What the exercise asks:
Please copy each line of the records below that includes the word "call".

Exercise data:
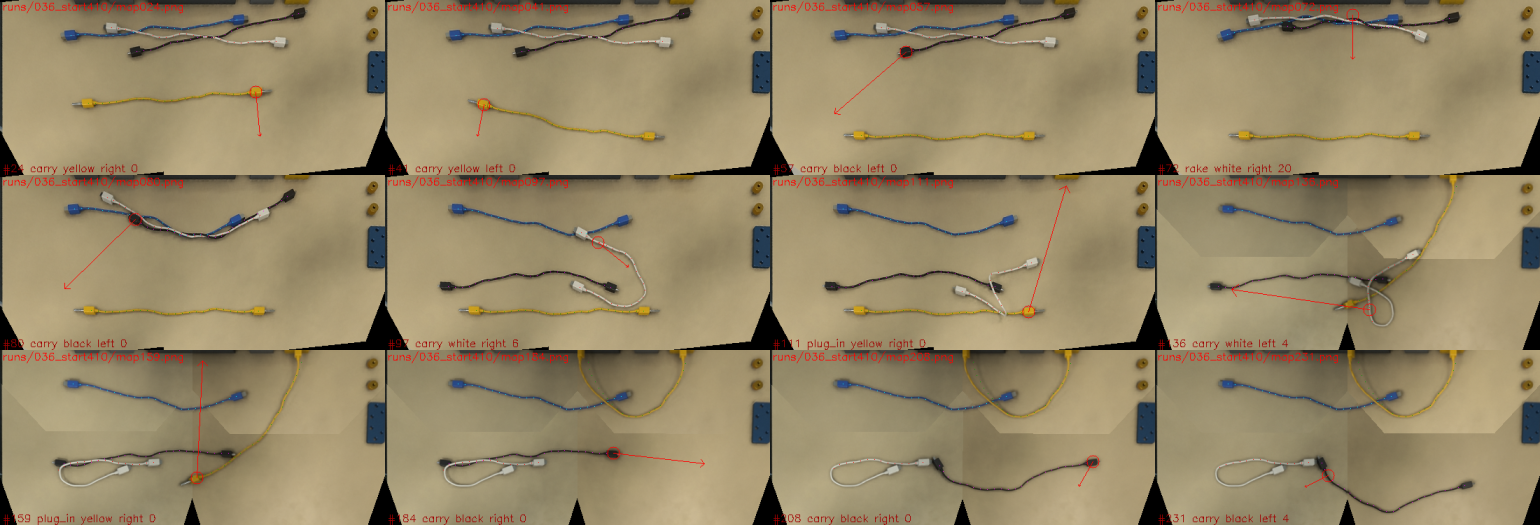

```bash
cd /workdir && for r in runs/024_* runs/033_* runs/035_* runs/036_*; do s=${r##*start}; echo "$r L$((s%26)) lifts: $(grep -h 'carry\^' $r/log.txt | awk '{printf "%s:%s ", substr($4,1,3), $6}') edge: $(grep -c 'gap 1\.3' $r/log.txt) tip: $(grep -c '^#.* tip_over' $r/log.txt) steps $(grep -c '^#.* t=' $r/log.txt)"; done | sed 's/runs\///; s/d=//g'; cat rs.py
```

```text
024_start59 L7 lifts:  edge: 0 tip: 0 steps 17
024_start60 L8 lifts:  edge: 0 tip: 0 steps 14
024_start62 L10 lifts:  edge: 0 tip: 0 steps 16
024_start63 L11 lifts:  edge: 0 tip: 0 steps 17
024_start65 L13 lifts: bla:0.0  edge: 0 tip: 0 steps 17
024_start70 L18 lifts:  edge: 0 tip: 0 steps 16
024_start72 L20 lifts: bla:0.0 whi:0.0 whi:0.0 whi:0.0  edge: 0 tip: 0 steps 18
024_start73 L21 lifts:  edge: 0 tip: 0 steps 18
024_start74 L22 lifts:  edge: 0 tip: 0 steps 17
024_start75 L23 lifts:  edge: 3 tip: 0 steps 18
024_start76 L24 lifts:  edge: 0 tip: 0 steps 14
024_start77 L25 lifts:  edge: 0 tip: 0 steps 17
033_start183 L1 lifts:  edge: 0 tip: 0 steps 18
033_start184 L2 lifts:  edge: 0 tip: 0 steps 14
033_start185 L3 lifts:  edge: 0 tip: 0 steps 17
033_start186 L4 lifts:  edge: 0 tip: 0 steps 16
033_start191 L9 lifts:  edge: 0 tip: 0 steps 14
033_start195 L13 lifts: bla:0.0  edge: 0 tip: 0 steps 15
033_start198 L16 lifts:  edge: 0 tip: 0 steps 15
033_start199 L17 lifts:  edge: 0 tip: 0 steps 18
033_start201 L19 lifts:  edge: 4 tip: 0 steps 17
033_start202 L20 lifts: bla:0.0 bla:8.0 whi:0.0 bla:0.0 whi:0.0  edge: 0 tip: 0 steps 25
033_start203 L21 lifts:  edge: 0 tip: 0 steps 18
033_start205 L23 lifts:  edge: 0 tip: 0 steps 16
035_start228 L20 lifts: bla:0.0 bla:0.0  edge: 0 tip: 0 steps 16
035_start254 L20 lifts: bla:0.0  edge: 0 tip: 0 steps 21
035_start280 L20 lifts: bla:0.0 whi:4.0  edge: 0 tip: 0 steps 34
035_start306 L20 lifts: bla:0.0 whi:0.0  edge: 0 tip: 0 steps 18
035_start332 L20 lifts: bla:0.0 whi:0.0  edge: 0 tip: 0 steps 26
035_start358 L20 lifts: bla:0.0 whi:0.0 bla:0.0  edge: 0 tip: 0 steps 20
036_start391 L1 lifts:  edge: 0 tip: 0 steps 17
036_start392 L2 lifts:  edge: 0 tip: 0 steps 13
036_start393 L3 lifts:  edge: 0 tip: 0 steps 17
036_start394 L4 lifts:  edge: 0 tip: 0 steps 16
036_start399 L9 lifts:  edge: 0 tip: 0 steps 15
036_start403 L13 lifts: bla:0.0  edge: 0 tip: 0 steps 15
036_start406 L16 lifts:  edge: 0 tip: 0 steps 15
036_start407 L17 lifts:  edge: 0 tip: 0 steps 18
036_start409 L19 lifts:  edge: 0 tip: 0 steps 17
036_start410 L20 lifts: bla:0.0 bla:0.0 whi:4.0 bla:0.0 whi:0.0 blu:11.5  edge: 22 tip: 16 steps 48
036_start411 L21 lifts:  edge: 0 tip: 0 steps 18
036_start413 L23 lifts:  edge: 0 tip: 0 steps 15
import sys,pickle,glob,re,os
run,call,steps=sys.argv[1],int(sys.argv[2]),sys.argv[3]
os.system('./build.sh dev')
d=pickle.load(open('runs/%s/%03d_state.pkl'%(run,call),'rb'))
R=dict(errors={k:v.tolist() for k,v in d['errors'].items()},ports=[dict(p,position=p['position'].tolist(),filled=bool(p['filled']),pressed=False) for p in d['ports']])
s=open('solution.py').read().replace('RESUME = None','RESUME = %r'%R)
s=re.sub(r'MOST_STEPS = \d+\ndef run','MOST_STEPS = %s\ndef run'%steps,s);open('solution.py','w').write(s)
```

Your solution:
run,call,steps=sys.argv[1],int(sys.argv[2]),sys.argv[3]
d=pickle.load(open('runs/%s/%03d_state.pkl'%(run,call),'rb'))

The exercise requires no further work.